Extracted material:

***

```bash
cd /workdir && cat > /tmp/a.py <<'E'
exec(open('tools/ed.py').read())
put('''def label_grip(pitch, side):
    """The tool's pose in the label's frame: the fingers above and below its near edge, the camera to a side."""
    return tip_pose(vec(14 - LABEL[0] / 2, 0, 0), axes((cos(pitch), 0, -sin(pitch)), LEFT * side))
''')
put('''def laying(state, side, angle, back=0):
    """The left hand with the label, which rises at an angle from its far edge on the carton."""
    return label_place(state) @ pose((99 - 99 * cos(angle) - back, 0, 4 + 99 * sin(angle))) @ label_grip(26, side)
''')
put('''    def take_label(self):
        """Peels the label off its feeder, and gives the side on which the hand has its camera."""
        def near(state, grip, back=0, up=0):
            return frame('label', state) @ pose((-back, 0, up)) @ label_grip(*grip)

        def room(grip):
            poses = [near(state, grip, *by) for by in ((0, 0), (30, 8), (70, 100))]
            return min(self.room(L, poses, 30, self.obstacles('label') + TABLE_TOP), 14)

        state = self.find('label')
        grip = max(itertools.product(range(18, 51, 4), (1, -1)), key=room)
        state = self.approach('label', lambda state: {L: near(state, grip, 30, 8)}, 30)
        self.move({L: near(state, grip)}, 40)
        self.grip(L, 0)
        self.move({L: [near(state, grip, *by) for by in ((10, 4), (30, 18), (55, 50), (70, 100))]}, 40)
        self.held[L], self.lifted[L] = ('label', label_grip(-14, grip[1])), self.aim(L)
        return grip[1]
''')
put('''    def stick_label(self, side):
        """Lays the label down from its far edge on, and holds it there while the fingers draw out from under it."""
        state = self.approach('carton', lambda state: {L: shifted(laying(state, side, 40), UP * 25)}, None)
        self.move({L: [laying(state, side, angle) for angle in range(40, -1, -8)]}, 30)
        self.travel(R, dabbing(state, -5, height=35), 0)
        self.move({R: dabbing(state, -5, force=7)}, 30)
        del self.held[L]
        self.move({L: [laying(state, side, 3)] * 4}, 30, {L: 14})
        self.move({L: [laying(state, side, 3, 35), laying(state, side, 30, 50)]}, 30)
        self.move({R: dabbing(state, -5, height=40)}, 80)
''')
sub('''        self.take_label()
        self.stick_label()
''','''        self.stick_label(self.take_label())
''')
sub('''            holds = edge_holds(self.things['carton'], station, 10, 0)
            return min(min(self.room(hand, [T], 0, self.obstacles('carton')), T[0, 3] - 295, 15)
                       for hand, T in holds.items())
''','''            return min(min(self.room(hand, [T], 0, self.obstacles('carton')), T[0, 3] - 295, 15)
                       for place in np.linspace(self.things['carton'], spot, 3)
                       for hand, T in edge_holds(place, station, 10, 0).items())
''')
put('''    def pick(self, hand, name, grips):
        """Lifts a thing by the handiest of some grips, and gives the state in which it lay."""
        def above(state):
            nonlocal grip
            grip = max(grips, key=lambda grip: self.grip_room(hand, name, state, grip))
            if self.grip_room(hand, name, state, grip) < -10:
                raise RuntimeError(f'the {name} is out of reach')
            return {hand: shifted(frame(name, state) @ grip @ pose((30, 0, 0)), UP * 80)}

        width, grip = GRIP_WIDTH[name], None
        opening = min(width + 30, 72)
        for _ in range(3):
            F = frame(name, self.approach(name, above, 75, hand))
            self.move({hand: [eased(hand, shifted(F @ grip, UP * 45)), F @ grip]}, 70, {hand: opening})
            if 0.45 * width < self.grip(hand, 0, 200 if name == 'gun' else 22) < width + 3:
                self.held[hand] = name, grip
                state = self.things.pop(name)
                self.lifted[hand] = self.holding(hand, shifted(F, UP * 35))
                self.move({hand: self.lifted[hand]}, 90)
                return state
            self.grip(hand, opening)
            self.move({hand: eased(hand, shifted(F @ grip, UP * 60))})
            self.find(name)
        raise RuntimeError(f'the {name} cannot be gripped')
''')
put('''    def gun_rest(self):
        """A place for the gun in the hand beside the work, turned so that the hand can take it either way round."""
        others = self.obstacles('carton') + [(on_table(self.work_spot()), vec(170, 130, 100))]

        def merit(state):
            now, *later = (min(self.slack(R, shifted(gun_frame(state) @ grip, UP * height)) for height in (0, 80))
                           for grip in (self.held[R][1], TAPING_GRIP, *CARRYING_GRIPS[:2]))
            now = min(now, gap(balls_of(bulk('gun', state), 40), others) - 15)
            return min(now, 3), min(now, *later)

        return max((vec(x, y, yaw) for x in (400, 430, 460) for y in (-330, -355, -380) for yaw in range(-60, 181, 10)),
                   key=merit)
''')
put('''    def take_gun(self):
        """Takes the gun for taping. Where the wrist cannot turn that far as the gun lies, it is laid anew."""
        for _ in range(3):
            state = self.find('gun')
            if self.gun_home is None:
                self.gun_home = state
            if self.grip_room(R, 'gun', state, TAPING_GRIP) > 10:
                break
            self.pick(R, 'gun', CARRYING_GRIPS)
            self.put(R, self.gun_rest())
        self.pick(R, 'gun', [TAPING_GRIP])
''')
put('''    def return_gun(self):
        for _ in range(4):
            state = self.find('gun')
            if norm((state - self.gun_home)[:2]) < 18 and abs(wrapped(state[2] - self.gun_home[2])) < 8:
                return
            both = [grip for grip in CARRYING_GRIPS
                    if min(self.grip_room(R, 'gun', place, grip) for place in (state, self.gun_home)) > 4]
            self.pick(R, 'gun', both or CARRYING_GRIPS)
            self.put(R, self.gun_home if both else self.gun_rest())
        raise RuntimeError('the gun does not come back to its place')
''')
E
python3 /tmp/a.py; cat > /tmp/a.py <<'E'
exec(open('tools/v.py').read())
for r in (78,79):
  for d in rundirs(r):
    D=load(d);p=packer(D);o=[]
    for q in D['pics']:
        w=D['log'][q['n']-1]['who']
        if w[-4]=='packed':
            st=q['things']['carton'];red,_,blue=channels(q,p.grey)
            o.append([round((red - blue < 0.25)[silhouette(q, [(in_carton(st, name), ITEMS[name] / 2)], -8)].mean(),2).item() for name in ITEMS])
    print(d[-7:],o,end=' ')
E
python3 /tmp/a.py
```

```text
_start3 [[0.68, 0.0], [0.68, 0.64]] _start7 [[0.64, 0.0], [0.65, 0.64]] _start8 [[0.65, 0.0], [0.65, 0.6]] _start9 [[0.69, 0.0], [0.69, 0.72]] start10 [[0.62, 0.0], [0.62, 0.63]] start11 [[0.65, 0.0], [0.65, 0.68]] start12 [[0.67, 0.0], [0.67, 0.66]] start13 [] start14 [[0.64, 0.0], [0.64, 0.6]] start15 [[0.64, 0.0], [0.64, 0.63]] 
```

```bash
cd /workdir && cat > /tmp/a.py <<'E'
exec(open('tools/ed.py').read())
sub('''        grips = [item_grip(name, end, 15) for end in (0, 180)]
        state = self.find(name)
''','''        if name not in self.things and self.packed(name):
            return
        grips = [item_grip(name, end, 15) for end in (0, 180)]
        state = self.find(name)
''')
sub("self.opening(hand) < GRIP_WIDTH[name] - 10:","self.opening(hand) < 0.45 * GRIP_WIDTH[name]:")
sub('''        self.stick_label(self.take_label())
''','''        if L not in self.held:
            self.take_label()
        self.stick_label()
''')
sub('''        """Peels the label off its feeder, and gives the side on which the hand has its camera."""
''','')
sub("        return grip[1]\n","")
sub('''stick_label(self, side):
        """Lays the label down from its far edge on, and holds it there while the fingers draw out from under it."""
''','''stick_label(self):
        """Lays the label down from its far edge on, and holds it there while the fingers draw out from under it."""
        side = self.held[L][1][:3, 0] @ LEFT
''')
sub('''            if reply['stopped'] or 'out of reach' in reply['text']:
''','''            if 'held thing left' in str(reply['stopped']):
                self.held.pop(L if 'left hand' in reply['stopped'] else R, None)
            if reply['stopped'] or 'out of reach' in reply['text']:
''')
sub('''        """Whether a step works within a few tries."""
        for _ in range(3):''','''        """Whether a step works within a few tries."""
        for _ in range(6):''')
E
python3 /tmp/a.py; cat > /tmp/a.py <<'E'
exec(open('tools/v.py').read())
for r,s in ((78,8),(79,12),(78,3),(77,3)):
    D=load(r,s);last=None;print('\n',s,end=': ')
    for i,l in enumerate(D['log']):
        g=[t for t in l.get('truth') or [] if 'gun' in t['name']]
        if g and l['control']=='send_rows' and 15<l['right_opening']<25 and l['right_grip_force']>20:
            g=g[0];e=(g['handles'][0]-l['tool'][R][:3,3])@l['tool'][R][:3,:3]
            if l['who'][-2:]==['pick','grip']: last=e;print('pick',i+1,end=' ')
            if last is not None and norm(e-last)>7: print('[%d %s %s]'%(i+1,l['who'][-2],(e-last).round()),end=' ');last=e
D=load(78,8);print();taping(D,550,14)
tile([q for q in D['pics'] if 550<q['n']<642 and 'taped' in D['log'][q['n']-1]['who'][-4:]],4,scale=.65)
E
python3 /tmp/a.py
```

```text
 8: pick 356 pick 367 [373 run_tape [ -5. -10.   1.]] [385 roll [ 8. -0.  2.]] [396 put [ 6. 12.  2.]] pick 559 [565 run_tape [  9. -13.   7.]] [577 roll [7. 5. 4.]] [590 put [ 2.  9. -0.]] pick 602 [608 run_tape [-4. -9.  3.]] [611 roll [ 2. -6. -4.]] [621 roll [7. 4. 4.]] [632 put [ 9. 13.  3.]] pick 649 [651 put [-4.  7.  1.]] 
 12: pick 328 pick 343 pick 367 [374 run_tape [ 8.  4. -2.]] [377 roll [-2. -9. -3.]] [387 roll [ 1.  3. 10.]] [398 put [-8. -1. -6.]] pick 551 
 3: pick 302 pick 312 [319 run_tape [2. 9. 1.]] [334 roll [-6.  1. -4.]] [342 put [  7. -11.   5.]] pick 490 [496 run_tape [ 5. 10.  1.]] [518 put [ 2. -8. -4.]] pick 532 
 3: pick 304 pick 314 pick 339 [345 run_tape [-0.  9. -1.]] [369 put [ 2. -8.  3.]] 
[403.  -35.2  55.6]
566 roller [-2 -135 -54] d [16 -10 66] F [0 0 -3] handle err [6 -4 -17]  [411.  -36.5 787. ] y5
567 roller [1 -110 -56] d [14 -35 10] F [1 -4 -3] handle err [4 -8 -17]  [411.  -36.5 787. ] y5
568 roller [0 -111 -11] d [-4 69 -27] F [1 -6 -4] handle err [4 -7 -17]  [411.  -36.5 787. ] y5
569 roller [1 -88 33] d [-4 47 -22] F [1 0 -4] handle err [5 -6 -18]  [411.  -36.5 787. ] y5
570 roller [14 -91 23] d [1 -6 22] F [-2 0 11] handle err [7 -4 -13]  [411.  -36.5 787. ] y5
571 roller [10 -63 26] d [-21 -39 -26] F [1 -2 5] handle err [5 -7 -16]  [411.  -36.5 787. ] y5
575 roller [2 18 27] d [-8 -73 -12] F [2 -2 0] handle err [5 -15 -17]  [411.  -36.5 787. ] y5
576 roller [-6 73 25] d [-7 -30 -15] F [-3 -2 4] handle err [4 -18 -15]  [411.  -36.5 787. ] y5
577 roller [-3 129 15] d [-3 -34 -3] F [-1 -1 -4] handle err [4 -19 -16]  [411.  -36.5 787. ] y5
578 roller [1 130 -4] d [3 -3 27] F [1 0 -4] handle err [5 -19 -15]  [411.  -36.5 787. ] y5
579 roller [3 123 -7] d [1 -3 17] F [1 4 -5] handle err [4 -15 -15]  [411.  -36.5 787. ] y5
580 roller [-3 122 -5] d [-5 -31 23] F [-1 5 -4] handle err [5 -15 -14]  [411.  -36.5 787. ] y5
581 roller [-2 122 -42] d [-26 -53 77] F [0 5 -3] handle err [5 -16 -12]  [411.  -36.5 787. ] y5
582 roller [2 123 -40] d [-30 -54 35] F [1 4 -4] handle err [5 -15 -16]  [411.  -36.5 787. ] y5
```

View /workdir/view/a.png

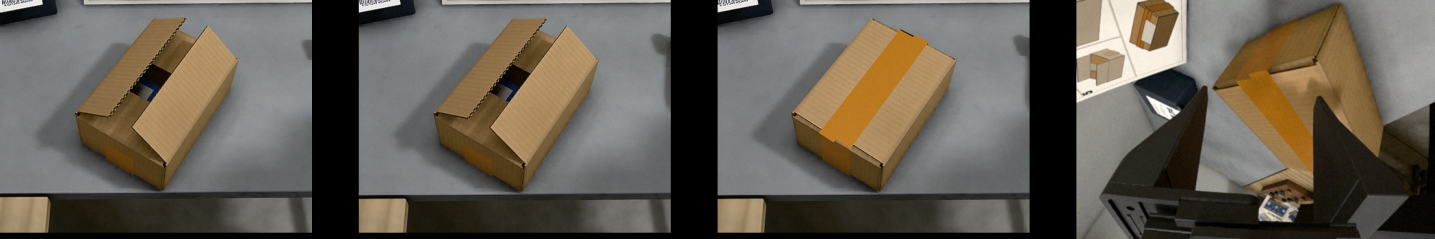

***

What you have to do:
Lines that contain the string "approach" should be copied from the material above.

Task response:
        state = self.approach('label', lambda state: {L: near(state, grip, 30, 8)}, 30)
        state = self.approach('carton', lambda state: {L: shifted(laying(state, side, 40), UP * 25)}, None)
            F = frame(name, self.approach(name, above, 75, hand))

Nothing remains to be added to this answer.